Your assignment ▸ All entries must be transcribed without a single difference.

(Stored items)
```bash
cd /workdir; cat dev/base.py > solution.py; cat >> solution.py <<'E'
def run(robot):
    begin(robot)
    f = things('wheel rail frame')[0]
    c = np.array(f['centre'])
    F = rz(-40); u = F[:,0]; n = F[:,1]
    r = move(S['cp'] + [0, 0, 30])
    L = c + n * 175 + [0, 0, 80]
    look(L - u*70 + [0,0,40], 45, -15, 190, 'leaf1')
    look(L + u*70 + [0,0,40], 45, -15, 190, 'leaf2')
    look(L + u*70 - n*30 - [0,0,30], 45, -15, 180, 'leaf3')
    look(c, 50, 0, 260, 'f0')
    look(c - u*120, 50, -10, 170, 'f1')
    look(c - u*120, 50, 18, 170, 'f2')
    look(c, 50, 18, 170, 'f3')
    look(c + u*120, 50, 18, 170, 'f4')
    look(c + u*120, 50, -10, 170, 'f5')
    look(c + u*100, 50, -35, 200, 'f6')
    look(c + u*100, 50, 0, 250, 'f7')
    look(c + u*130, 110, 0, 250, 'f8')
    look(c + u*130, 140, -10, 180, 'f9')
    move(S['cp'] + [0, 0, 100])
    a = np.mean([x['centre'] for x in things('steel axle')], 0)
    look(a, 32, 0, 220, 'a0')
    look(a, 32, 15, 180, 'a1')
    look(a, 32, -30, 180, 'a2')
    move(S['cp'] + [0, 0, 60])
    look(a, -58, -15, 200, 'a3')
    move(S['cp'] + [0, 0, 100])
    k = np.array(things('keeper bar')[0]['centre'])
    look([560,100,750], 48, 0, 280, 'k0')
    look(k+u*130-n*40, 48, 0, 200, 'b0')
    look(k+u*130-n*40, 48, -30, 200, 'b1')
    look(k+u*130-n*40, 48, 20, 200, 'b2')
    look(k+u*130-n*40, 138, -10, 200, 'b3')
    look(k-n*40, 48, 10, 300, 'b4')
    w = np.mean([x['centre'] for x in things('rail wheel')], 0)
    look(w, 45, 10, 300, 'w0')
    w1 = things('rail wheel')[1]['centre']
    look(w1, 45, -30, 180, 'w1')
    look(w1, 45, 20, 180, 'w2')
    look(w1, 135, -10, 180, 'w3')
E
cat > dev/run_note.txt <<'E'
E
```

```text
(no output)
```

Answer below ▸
```bash
cd /workdir; cat dev/base.py > solution.py; cat >> solution.py <<'E'
def run(robot):
    begin(robot)
    f = things('wheel rail frame')[0]
    c = np.array(f['centre'])
    F = rz(-40); u = F[:,0]; n = F[:,1]
    r = move(S['cp'] + [0, 0, 30])
    L = c + n * 175 + [0, 0, 80]
    look(L - u*70 + [0,0,40], 45, -15, 190, 'leaf1')
    look(L + u*70 + [0,0,40], 45, -15, 190, 'leaf2')
    look(L + u*70 - n*30 - [0,0,30], 45, -15, 180, 'leaf3')
    look(c, 50, 0, 260, 'f0')
    look(c - u*120, 50, -10, 170, 'f1')
    look(c - u*120, 50, 18, 170, 'f2')
    look(c, 50, 18, 170, 'f3')
    look(c + u*120, 50, 18, 170, 'f4')
    look(c + u*120, 50, -10, 170, 'f5')
    look(c + u*100, 50, -35, 200, 'f6')
    look(c + u*100, 50, 0, 250, 'f7')
    look(c + u*130, 110, 0, 250, 'f8')
    look(c + u*130, 140, -10, 180, 'f9')
    move(S['cp'] + [0, 0, 100])
    a = np.mean([x['centre'] for x in things('steel axle')], 0)
    look(a, 32, 0, 220, 'a0')
    look(a, 32, 15, 180, 'a1')
    look(a, 32, -30, 180, 'a2')
    move(S['cp'] + [0, 0, 60])
    look(a, -58, -15, 200, 'a3')
    move(S['cp'] + [0, 0, 100])
    k = np.array(things('keeper bar')[0]['centre'])
    look([560,100,750], 48, 0, 280, 'k0')
    look(k+u*130-n*40, 48, 0, 200, 'b0')
    look(k+u*130-n*40, 48, -30, 200, 'b1')
    look(k+u*130-n*40, 48, 20, 200, 'b2')
    look(k+u*130-n*40, 138, -10, 200, 'b3')
    look(k-n*40, 48, 10, 300, 'b4')
    w = np.mean([x['centre'] for x in things('rail wheel')], 0)
    look(w, 45, 10, 300, 'w0')
    w1 = things('rail wheel')[1]['centre']
    look(w1, 45, -30, 180, 'w1')
    look(w1, 45, 20, 180, 'w2')
    look(w1, 135, -10, 180, 'w3')
E
cat > dev/run_note.txt <<'E'
E
```

```text
(no output)
```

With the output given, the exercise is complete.